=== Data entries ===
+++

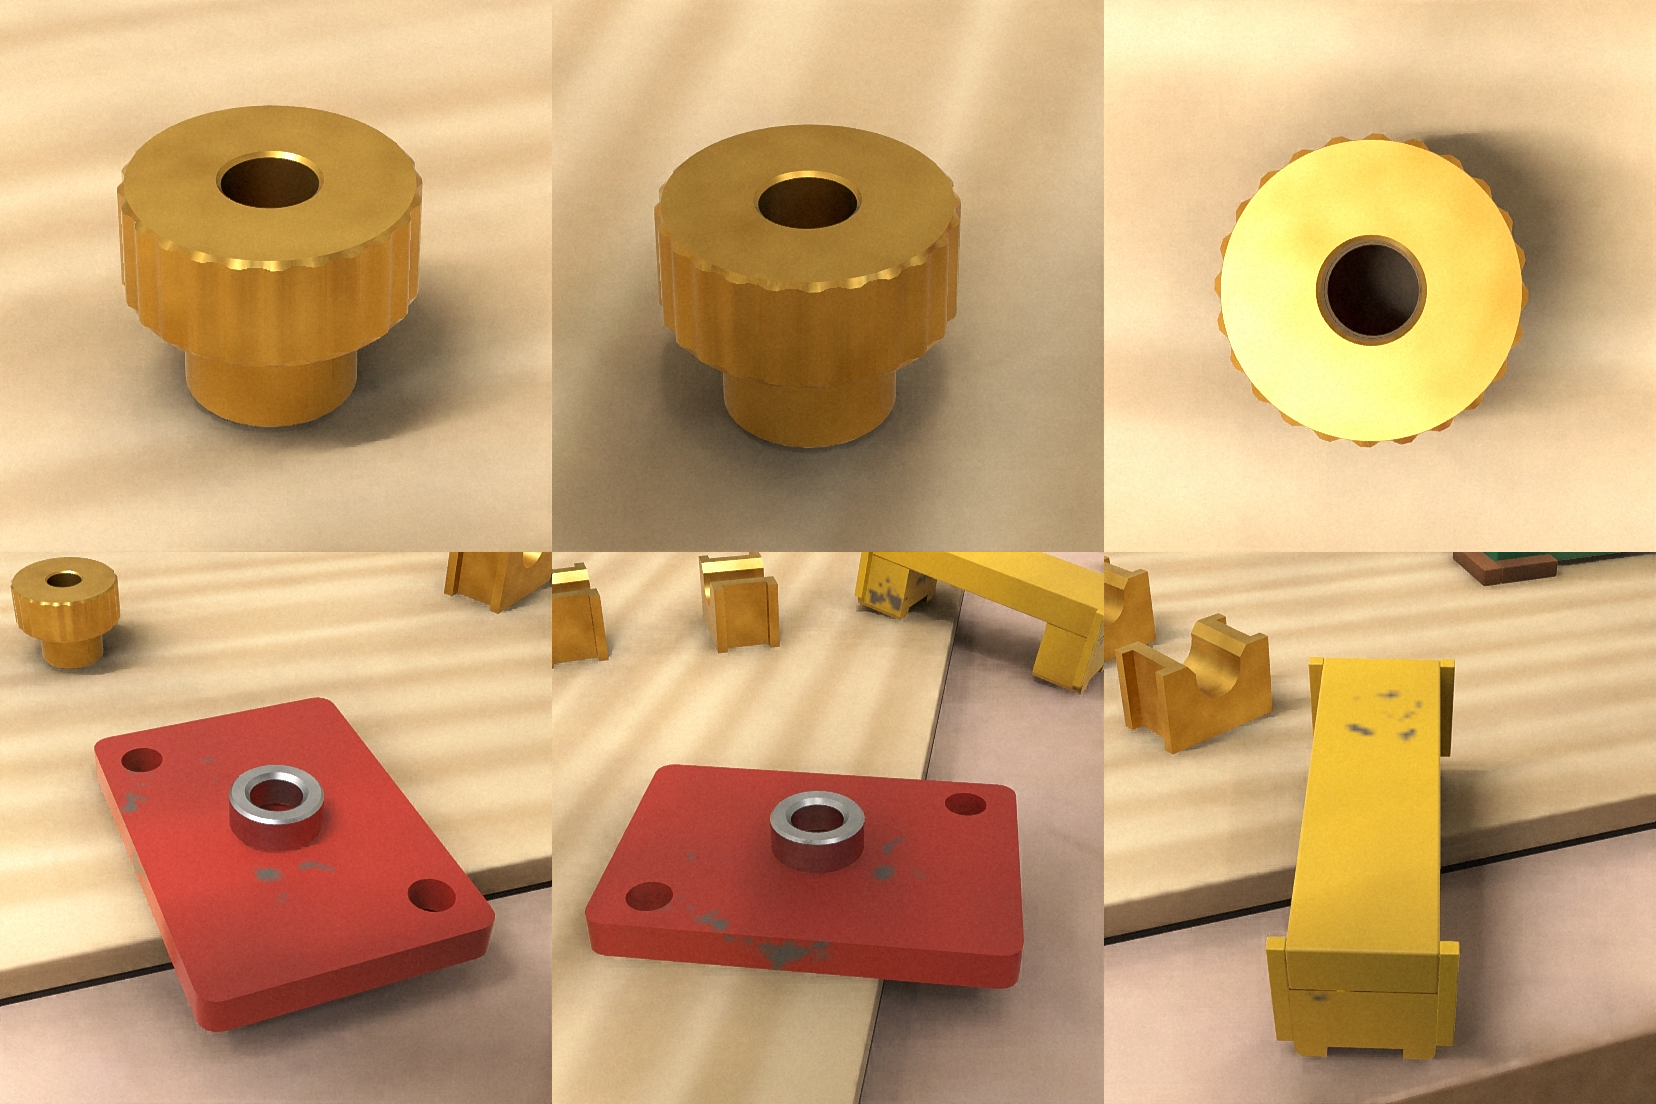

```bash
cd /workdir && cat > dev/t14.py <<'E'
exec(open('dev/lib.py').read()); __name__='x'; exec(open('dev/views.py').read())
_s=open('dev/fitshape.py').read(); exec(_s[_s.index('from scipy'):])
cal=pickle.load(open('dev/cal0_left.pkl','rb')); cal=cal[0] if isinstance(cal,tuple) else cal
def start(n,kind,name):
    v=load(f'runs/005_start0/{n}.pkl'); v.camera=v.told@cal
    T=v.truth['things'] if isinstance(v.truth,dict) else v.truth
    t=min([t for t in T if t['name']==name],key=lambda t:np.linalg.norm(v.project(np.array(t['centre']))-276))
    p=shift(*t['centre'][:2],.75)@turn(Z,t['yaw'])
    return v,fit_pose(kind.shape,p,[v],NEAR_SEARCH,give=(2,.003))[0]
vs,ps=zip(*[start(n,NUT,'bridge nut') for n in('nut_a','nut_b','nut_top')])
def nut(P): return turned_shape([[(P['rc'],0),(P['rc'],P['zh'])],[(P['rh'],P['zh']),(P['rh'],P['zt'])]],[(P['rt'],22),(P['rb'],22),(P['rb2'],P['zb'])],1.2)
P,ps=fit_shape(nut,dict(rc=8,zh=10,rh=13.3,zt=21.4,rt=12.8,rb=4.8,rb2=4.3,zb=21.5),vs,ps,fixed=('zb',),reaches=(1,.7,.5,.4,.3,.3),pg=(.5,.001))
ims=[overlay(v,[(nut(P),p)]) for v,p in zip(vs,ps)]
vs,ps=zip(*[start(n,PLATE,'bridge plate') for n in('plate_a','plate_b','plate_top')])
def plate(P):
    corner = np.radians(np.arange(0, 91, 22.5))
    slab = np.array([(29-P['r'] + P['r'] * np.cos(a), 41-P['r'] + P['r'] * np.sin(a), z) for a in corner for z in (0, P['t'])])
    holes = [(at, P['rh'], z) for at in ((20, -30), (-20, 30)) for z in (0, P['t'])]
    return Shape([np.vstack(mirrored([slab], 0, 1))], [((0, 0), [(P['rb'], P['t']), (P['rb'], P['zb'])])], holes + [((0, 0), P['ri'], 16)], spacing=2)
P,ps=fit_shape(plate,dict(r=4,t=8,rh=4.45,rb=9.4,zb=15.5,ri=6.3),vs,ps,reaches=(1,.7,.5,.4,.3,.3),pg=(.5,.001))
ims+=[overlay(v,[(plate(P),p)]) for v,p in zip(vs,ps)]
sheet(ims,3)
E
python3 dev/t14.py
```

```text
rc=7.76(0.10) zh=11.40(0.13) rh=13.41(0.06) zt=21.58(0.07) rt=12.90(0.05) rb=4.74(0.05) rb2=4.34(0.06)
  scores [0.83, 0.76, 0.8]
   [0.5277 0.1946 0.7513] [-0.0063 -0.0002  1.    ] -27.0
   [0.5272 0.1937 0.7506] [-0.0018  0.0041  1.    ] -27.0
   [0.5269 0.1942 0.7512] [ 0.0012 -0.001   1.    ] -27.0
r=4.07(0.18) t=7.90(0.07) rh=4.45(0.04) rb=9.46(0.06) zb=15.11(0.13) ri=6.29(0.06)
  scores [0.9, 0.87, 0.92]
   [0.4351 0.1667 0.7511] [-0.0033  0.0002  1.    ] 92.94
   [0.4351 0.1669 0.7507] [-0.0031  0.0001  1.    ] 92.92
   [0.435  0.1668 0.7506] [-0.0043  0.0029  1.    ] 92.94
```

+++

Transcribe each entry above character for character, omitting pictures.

```bash
cd /workdir && cat > dev/t14.py <<'E'
exec(open('dev/lib.py').read()); __name__='x'; exec(open('dev/views.py').read())
_s=open('dev/fitshape.py').read(); exec(_s[_s.index('from scipy'):])
cal=pickle.load(open('dev/cal0_left.pkl','rb')); cal=cal[0] if isinstance(cal,tuple) else cal
def start(n,kind,name):
    v=load(f'runs/005_start0/{n}.pkl'); v.camera=v.told@cal
    T=v.truth['things'] if isinstance(v.truth,dict) else v.truth
    t=min([t for t in T if t['name']==name],key=lambda t:np.linalg.norm(v.project(np.array(t['centre']))-276))
    p=shift(*t['centre'][:2],.75)@turn(Z,t['yaw'])
    return v,fit_pose(kind.shape,p,[v],NEAR_SEARCH,give=(2,.003))[0]
vs,ps=zip(*[start(n,NUT,'bridge nut') for n in('nut_a','nut_b','nut_top')])
def nut(P): return turned_shape([[(P['rc'],0),(P['rc'],P['zh'])],[(P['rh'],P['zh']),(P['rh'],P['zt'])]],[(P['rt'],22),(P['rb'],22),(P['rb2'],P['zb'])],1.2)
P,ps=fit_shape(nut,dict(rc=8,zh=10,rh=13.3,zt=21.4,rt=12.8,rb=4.8,rb2=4.3,zb=21.5),vs,ps,fixed=('zb',),reaches=(1,.7,.5,.4,.3,.3),pg=(.5,.001))
ims=[overlay(v,[(nut(P),p)]) for v,p in zip(vs,ps)]
vs,ps=zip(*[start(n,PLATE,'bridge plate') for n in('plate_a','plate_b','plate_top')])
def plate(P):
    corner = np.radians(np.arange(0, 91, 22.5))
    slab = np.array([(29-P['r'] + P['r'] * np.cos(a), 41-P['r'] + P['r'] * np.sin(a), z) for a in corner for z in (0, P['t'])])
    holes = [(at, P['rh'], z) for at in ((20, -30), (-20, 30)) for z in (0, P['t'])]
    return Shape([np.vstack(mirrored([slab], 0, 1))], [((0, 0), [(P['rb'], P['t']), (P['rb'], P['zb'])])], holes + [((0, 0), P['ri'], 16)], spacing=2)
P,ps=fit_shape(plate,dict(r=4,t=8,rh=4.45,rb=9.4,zb=15.5,ri=6.3),vs,ps,reaches=(1,.7,.5,.4,.3,.3),pg=(.5,.001))
ims+=[overlay(v,[(plate(P),p)]) for v,p in zip(vs,ps)]
sheet(ims,3)
E
python3 dev/t14.py
```

```text
rc=7.76(0.10) zh=11.40(0.13) rh=13.41(0.06) zt=21.58(0.07) rt=12.90(0.05) rb=4.74(0.05) rb2=4.34(0.06)
  scores [0.83, 0.76, 0.8]
   [0.5277 0.1946 0.7513] [-0.0063 -0.0002  1.    ] -27.0
   [0.5272 0.1937 0.7506] [-0.0018  0.0041  1.    ] -27.0
   [0.5269 0.1942 0.7512] [ 0.0012 -0.001   1.    ] -27.0
r=4.07(0.18) t=7.90(0.07) rh=4.45(0.04) rb=9.46(0.06) zb=15.11(0.13) ri=6.29(0.06)
  scores [0.9, 0.87, 0.92]
   [0.4351 0.1667 0.7511] [-0.0033  0.0002  1.    ] 92.94
   [0.4351 0.1669 0.7507] [-0.0031  0.0001  1.    ] 92.92
   [0.435  0.1668 0.7506] [-0.0043  0.0029  1.    ] 92.94
```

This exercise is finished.